Non. L’objectif est thérapeutique: délivrer une stimulation électrique localisée pour influencer des circuits neuronaux impliqués dans des maladies. On ne parle pas de lecture ou de décodage de pensées, mais de modulation de l’activité pour restaurer des fonctions.

Comment les SWEDs reçoivent-ils de l’énergie et des instructions ?

Le système s’appuie sur un pilotage sans fil. Dans ce type de dispositifs, l’alimentation et la communication se font généralement par couplage électromagnétique ou des ondes radio de faible puissance. Les détails exacts et optimisations d’ingénierie restent à préciser publiquement.

Les SWEDs restent-ils dans le corps après le traitement ?

Plusieurs stratégies sont envisageables: les laisser en place s’ils sont stables, prévoir leur désactivation, favoriser leur dégradation contrôlée ou organiser une élimination par l’organisme. Le choix dépendra des résultats de sécurité et des besoins cliniques.

À quoi pourrait ressembler le parcours patient ?

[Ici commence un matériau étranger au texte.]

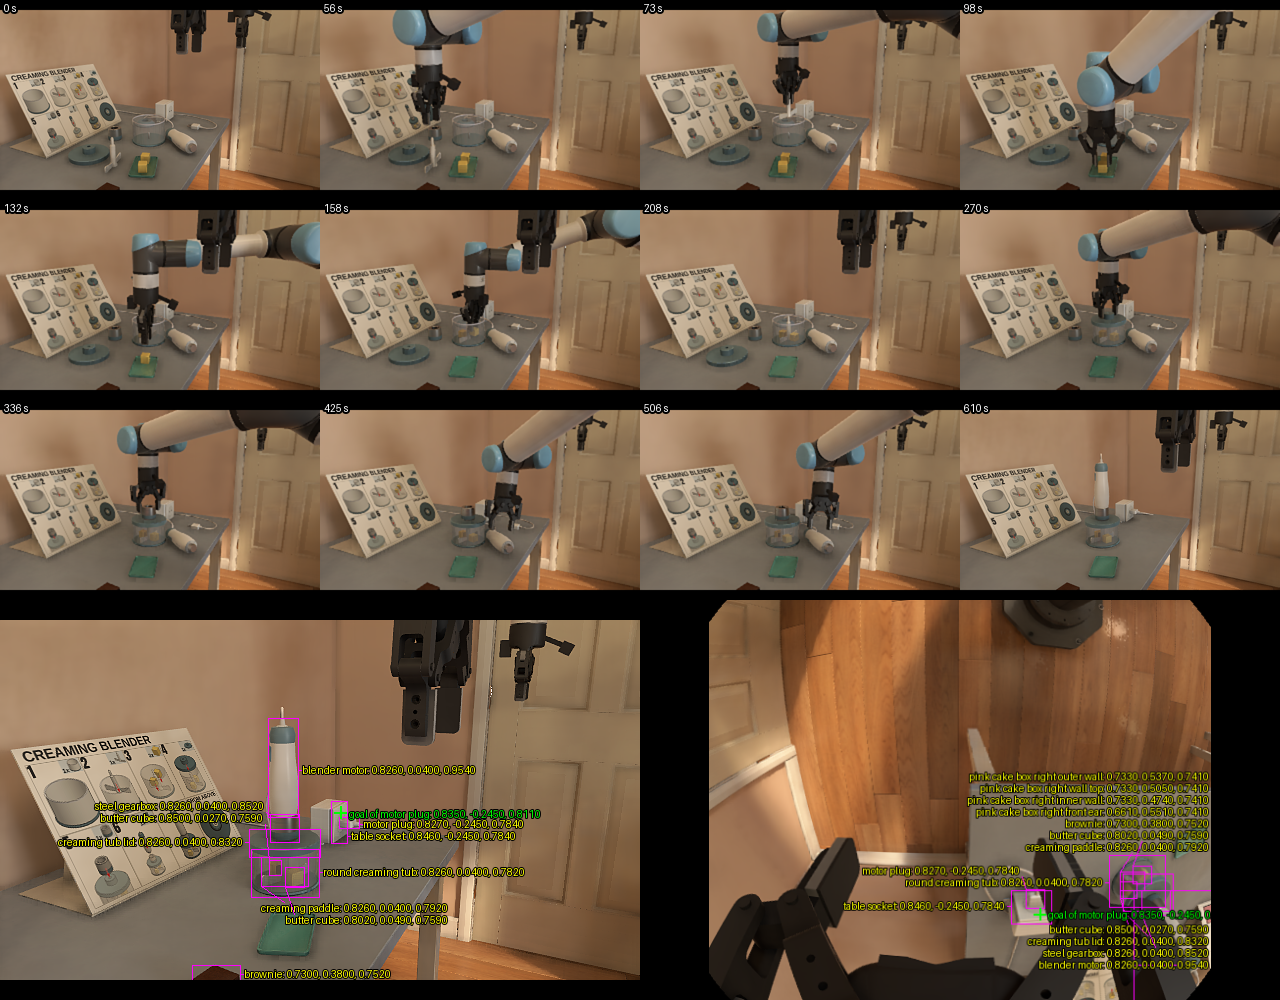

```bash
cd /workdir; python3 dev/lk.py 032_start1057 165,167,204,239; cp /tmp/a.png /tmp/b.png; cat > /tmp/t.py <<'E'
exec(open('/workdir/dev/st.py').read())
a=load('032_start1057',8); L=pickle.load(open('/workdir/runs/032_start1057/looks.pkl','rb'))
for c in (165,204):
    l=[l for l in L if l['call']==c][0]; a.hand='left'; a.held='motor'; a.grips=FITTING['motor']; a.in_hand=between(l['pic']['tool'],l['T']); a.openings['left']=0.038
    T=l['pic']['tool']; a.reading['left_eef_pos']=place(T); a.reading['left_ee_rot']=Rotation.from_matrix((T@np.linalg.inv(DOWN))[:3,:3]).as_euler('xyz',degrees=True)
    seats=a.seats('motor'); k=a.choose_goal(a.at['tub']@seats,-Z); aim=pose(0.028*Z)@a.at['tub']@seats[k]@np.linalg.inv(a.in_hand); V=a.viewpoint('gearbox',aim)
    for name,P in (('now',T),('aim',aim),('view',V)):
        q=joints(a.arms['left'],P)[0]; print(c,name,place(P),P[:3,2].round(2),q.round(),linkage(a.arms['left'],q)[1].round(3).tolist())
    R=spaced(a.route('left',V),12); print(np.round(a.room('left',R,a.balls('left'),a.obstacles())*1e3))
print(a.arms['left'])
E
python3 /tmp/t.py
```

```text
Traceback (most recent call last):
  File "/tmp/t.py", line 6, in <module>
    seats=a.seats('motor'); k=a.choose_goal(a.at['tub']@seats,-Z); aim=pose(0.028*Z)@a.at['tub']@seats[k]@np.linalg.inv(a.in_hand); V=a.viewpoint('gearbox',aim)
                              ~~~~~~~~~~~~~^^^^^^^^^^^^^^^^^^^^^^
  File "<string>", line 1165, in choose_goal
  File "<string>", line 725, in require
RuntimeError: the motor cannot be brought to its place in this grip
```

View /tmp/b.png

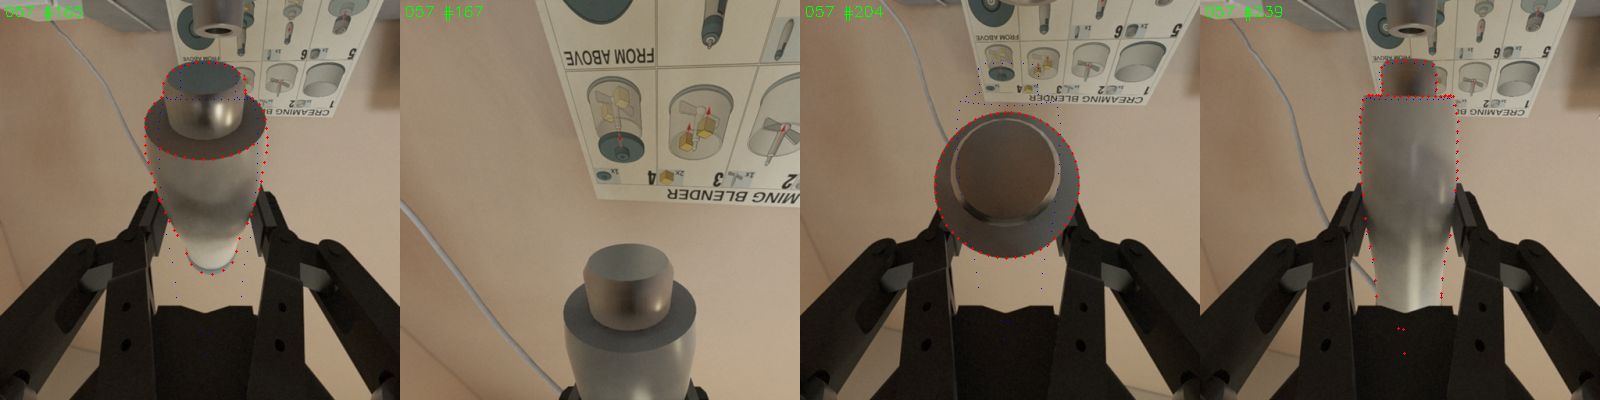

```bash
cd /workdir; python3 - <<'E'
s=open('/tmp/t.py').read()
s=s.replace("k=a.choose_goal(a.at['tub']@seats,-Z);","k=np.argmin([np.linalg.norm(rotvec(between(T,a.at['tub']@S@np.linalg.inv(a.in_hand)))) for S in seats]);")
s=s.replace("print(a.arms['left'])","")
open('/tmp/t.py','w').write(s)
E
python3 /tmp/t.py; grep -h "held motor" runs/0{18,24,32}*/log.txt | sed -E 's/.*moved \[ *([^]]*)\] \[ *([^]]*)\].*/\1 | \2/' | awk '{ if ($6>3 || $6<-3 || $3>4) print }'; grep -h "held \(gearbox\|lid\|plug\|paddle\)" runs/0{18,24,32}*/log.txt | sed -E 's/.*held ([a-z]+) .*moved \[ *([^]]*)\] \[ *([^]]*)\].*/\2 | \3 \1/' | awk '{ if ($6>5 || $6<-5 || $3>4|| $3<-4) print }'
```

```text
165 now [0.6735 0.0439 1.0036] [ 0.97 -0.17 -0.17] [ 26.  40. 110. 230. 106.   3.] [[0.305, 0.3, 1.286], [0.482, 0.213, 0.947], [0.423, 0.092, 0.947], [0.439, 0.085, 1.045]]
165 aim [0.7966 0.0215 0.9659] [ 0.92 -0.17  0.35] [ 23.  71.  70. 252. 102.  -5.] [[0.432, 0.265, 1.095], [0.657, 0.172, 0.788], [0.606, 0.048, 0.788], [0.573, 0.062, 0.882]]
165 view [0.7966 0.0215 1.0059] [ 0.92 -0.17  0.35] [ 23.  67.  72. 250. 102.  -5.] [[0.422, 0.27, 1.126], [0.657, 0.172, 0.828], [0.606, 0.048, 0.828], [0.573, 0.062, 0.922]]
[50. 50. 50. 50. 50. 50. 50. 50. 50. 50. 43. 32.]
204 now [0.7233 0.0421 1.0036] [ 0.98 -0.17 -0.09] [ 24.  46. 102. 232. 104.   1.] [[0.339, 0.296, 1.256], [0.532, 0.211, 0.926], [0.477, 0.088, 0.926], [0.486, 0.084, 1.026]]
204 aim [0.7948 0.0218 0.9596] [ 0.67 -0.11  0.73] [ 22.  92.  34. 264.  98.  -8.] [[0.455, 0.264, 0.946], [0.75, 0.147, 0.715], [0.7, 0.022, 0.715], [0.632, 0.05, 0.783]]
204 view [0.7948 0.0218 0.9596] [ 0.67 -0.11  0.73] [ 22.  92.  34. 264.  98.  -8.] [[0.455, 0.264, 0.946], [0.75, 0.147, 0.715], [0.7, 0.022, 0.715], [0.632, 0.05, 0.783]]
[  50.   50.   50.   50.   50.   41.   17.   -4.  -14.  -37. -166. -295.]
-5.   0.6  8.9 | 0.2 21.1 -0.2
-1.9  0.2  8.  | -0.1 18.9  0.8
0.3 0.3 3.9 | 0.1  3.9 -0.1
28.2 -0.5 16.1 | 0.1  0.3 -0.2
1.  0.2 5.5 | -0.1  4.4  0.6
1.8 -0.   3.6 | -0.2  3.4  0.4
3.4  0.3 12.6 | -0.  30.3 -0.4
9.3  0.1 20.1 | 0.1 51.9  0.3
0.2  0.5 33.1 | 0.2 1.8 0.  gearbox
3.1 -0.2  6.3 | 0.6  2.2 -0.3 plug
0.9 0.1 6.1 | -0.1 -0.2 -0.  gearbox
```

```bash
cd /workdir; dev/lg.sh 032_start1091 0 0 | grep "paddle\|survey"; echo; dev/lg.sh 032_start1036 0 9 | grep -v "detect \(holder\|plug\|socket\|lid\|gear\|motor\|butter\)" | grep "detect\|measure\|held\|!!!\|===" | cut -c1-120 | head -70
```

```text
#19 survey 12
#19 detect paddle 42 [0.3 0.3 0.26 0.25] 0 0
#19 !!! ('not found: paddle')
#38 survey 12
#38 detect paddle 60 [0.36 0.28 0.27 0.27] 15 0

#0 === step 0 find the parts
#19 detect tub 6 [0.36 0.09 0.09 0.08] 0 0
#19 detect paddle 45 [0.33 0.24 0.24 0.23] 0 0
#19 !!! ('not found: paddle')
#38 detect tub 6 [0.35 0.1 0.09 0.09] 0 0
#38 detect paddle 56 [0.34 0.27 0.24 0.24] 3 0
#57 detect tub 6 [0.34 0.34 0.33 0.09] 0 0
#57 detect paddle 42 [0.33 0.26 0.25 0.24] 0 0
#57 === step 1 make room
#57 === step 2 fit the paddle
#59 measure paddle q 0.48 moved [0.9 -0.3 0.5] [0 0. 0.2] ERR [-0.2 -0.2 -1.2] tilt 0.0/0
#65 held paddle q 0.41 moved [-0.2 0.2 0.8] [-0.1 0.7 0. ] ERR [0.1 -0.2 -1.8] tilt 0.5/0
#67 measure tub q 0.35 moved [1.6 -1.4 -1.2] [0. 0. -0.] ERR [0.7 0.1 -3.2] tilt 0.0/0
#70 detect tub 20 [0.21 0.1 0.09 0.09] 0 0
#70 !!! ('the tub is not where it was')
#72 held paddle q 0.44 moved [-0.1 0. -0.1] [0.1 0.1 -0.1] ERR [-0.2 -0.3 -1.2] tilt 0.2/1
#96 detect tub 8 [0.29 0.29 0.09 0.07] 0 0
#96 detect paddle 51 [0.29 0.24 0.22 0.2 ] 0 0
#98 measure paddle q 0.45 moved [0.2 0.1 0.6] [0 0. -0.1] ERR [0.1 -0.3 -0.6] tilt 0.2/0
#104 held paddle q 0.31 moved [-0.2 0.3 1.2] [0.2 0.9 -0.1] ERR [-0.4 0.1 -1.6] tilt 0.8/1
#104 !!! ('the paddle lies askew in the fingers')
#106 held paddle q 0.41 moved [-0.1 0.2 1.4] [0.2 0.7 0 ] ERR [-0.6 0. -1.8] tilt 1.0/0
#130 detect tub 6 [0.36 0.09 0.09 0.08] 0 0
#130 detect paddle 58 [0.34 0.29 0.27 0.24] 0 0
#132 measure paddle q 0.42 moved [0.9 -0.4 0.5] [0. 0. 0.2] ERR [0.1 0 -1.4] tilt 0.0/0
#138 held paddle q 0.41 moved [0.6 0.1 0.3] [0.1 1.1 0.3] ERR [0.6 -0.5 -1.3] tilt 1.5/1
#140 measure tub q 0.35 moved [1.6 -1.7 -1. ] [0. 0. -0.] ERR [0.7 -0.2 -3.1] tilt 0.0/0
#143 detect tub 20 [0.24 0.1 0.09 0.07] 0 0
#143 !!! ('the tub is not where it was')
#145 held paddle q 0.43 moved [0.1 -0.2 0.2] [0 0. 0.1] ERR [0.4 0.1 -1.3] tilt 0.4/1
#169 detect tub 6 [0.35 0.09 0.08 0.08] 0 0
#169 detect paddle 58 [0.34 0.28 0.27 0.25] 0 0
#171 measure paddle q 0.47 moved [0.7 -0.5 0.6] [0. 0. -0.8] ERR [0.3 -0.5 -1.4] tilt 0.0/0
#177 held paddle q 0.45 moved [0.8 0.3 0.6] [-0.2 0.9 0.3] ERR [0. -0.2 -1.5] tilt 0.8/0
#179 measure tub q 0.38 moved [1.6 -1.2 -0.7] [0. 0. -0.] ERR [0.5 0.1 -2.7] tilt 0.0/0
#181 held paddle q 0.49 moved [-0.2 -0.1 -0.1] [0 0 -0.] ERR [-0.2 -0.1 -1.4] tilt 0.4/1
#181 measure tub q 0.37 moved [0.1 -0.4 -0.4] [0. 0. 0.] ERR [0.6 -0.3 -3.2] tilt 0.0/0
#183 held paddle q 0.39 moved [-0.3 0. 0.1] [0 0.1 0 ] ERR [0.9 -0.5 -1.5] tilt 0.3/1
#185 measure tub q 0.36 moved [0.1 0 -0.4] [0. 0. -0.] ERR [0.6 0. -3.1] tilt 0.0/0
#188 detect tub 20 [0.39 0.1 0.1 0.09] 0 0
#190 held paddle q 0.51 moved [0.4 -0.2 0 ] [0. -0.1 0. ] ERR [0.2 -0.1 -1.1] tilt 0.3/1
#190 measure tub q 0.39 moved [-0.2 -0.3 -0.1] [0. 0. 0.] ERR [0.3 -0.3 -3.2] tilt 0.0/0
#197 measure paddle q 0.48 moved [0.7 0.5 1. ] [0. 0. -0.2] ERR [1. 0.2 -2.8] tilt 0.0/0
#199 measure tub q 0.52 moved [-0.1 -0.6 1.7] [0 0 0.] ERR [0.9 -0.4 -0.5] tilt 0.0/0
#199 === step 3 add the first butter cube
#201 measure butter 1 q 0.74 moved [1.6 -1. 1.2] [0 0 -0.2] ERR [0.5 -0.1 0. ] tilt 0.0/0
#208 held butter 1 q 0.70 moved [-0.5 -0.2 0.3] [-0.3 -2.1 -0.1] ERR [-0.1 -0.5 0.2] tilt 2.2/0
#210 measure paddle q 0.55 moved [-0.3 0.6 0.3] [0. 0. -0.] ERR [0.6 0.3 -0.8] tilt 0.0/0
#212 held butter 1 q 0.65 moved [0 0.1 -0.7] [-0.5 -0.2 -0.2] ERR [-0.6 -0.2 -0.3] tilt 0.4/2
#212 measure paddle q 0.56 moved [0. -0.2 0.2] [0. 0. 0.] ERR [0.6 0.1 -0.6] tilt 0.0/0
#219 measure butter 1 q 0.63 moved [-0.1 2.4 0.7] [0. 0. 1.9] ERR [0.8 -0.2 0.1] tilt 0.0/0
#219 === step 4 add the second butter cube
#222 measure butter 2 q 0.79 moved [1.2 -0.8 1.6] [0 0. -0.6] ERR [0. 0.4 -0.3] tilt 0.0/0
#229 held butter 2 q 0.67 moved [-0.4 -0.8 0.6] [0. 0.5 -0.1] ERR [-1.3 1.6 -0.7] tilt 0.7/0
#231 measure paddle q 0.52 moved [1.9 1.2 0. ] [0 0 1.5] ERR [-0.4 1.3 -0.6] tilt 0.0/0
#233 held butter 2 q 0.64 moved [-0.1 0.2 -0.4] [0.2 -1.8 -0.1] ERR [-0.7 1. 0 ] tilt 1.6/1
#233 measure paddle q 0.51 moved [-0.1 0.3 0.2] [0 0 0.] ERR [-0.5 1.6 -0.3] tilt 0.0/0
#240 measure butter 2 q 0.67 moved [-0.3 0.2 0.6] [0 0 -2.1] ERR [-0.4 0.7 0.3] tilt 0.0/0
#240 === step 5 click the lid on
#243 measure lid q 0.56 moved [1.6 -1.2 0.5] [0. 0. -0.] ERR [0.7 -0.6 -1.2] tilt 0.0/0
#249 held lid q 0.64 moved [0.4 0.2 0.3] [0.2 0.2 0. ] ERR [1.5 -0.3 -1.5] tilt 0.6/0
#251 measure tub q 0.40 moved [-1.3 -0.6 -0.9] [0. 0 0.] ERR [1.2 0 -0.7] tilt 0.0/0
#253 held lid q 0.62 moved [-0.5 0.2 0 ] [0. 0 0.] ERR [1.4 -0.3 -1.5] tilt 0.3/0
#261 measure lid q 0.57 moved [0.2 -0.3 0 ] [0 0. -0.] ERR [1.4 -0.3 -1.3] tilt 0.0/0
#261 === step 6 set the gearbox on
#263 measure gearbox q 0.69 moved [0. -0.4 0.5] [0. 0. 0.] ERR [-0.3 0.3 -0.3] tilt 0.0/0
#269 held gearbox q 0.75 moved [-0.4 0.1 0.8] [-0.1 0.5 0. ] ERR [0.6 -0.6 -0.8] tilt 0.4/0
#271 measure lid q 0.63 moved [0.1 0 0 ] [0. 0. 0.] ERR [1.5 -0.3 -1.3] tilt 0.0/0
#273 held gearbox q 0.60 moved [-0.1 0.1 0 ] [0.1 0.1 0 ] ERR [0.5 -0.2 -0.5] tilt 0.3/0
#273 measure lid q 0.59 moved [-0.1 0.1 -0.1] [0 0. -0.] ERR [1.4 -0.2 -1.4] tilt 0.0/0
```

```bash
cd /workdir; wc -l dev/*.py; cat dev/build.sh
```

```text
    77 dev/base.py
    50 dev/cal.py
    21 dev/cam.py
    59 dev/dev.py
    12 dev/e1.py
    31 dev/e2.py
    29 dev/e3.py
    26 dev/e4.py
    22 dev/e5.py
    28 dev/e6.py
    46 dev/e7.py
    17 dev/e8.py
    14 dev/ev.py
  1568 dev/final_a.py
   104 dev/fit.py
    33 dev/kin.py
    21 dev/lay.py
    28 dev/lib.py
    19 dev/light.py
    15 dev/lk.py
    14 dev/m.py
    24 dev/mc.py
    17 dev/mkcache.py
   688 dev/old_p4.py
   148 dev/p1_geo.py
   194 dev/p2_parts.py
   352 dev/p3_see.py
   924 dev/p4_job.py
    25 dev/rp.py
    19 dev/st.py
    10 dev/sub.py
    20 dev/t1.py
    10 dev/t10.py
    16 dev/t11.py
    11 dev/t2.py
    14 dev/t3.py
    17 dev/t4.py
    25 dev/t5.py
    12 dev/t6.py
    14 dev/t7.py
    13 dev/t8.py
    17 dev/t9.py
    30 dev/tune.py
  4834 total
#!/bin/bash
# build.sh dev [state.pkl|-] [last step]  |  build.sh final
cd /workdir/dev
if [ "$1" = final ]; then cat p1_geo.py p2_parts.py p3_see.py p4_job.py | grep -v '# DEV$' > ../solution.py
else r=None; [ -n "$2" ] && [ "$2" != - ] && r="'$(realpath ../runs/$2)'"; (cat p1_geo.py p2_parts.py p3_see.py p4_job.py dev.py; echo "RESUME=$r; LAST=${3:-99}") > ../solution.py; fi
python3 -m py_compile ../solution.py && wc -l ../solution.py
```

Après un diagnostic et un ciblage des zones à traiter, le patient recevrait une injection intraveineuse. Un suivi permettrait d’ajuster la stimulation via un contrôleur externe, avec des rendez-vous réguliers pour évaluer l’efficacité et la tolérance.

Quels risques par rapport à une chirurgie cérébrale ?

Le risque d’infection ou d’hémorragie lié à une craniotomie pourrait être réduit. En revanche, il faut surveiller d’éventuels effets hors cible, des réactions immunitaires ou une stimulation inappropriée. Ces points feront l’objet des essais cliniques.